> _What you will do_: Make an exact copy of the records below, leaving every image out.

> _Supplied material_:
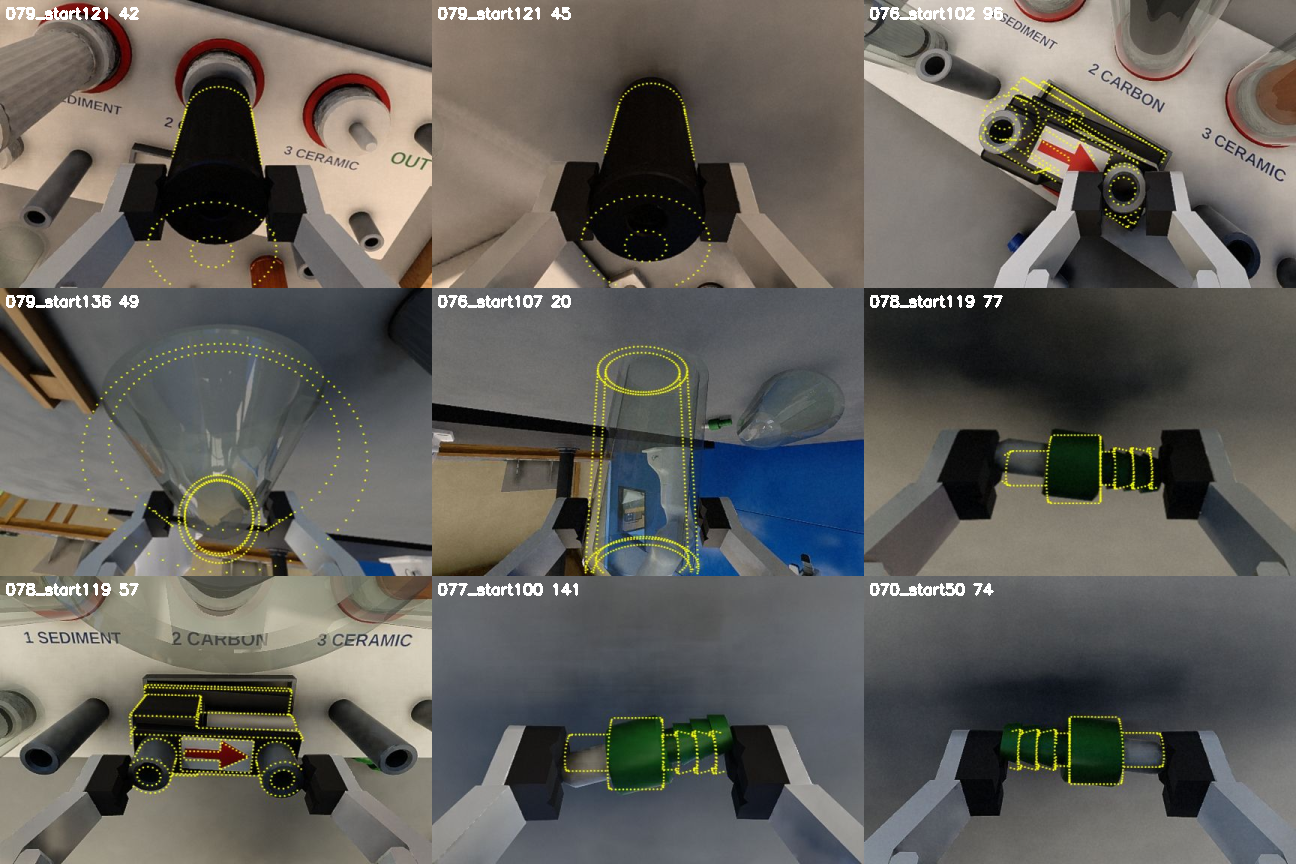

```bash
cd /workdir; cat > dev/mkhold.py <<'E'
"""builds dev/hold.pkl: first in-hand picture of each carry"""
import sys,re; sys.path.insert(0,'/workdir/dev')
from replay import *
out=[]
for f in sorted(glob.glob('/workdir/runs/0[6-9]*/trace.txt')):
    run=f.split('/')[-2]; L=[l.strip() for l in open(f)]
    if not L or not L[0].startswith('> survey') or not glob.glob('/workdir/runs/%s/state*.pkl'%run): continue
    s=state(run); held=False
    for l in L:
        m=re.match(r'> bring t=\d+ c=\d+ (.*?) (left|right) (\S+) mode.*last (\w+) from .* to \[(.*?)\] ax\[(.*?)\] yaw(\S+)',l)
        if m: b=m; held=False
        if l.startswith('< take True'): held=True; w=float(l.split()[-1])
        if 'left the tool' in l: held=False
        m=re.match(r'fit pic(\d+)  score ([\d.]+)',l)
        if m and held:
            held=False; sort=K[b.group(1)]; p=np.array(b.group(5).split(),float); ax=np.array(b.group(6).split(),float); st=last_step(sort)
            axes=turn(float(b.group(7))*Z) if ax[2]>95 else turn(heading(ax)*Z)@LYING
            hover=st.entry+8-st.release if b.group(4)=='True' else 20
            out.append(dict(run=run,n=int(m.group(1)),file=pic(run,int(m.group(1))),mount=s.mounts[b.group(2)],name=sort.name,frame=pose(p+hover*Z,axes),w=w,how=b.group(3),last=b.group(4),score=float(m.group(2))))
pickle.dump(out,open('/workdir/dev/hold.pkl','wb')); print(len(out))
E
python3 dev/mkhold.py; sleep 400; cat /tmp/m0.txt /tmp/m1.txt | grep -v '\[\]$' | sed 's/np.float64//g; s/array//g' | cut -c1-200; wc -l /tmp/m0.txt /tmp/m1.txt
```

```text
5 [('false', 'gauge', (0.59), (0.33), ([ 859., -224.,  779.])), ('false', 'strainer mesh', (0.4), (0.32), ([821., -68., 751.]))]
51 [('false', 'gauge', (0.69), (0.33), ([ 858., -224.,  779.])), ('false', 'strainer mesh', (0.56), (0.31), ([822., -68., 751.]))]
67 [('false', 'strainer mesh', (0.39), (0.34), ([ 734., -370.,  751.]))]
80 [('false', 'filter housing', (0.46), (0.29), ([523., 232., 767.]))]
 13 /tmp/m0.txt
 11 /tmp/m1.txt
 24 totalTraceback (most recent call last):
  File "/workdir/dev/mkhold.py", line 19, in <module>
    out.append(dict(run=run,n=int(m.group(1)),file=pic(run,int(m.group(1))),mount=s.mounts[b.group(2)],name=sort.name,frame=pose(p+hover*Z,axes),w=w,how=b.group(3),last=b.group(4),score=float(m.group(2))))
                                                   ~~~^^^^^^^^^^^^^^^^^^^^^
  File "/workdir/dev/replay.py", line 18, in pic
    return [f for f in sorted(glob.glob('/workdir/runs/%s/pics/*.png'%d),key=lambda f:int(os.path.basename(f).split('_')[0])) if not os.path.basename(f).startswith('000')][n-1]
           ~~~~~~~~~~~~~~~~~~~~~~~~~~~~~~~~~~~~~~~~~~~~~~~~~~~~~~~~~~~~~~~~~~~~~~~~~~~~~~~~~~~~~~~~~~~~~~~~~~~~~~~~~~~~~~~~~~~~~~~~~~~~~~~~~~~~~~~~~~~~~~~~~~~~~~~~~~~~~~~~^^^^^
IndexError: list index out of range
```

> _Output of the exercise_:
```bash
cd /workdir; cat > dev/mkhold.py <<'E'
"""builds dev/hold.pkl: first in-hand picture of each carry"""
import sys,re; sys.path.insert(0,'/workdir/dev')
from replay import *
out=[]
for f in sorted(glob.glob('/workdir/runs/0[6-9]*/trace.txt')):
    run=f.split('/')[-2]; L=[l.strip() for l in open(f)]
    if not L or not L[0].startswith('> survey') or not glob.glob('/workdir/runs/%s/state*.pkl'%run): continue
    s=state(run); held=False
    for l in L:
        m=re.match(r'> bring t=\d+ c=\d+ (.*?) (left|right) (\S+) mode.*last (\w+) from .* to \[(.*?)\] ax\[(.*?)\] yaw(\S+)',l)
        if m: b=m; held=False
        if l.startswith('< take True'): held=True; w=float(l.split()[-1])
        if 'left the tool' in l: held=False
        m=re.match(r'fit pic(\d+)  score ([\d.]+)',l)
        if m and held:
            held=False; sort=K[b.group(1)]; p=np.array(b.group(5).split(),float); ax=np.array(b.group(6).split(),float); st=last_step(sort)
            axes=turn(float(b.group(7))*Z) if ax[2]>95 else turn(heading(ax)*Z)@LYING
            hover=st.entry+8-st.release if b.group(4)=='True' else 20
            out.append(dict(run=run,n=int(m.group(1)),file=pic(run,int(m.group(1))),mount=s.mounts[b.group(2)],name=sort.name,frame=pose(p+hover*Z,axes),w=w,how=b.group(3),last=b.group(4),score=float(m.group(2))))
pickle.dump(out,open('/workdir/dev/hold.pkl','wb')); print(len(out))
E
python3 dev/mkhold.py; sleep 400; cat /tmp/m0.txt /tmp/m1.txt | grep -v '\[\]$' | sed 's/np.float64//g; s/array//g' | cut -c1-200; wc -l /tmp/m0.txt /tmp/m1.txt
```

```text
5 [('false', 'gauge', (0.59), (0.33), ([ 859., -224.,  779.])), ('false', 'strainer mesh', (0.4), (0.32), ([821., -68., 751.]))]
51 [('false', 'gauge', (0.69), (0.33), ([ 858., -224.,  779.])), ('false', 'strainer mesh', (0.56), (0.31), ([822., -68., 751.]))]
67 [('false', 'strainer mesh', (0.39), (0.34), ([ 734., -370.,  751.]))]
80 [('false', 'filter housing', (0.46), (0.29), ([523., 232., 767.]))]
 13 /tmp/m0.txt
 11 /tmp/m1.txt
 24 totalTraceback (most recent call last):
  File "/workdir/dev/mkhold.py", line 19, in <module>
    out.append(dict(run=run,n=int(m.group(1)),file=pic(run,int(m.group(1))),mount=s.mounts[b.group(2)],name=sort.name,frame=pose(p+hover*Z,axes),w=w,how=b.group(3),last=b.group(4),score=float(m.group(2))))
                                                   ~~~^^^^^^^^^^^^^^^^^^^^^
  File "/workdir/dev/replay.py", line 18, in pic
    return [f for f in sorted(glob.glob('/workdir/runs/%s/pics/*.png'%d),key=lambda f:int(os.path.basename(f).split('_')[0])) if not os.path.basename(f).startswith('000')][n-1]
           ~~~~~~~~~~~~~~~~~~~~~~~~~~~~~~~~~~~~~~~~~~~~~~~~~~~~~~~~~~~~~~~~~~~~~~~~~~~~~~~~~~~~~~~~~~~~~~~~~~~~~~~~~~~~~~~~~~~~~~~~~~~~~~~~~~~~~~~~~~~~~~~~~~~~~~~~~~~~~~~~^^^^^
IndexError: list index out of range
```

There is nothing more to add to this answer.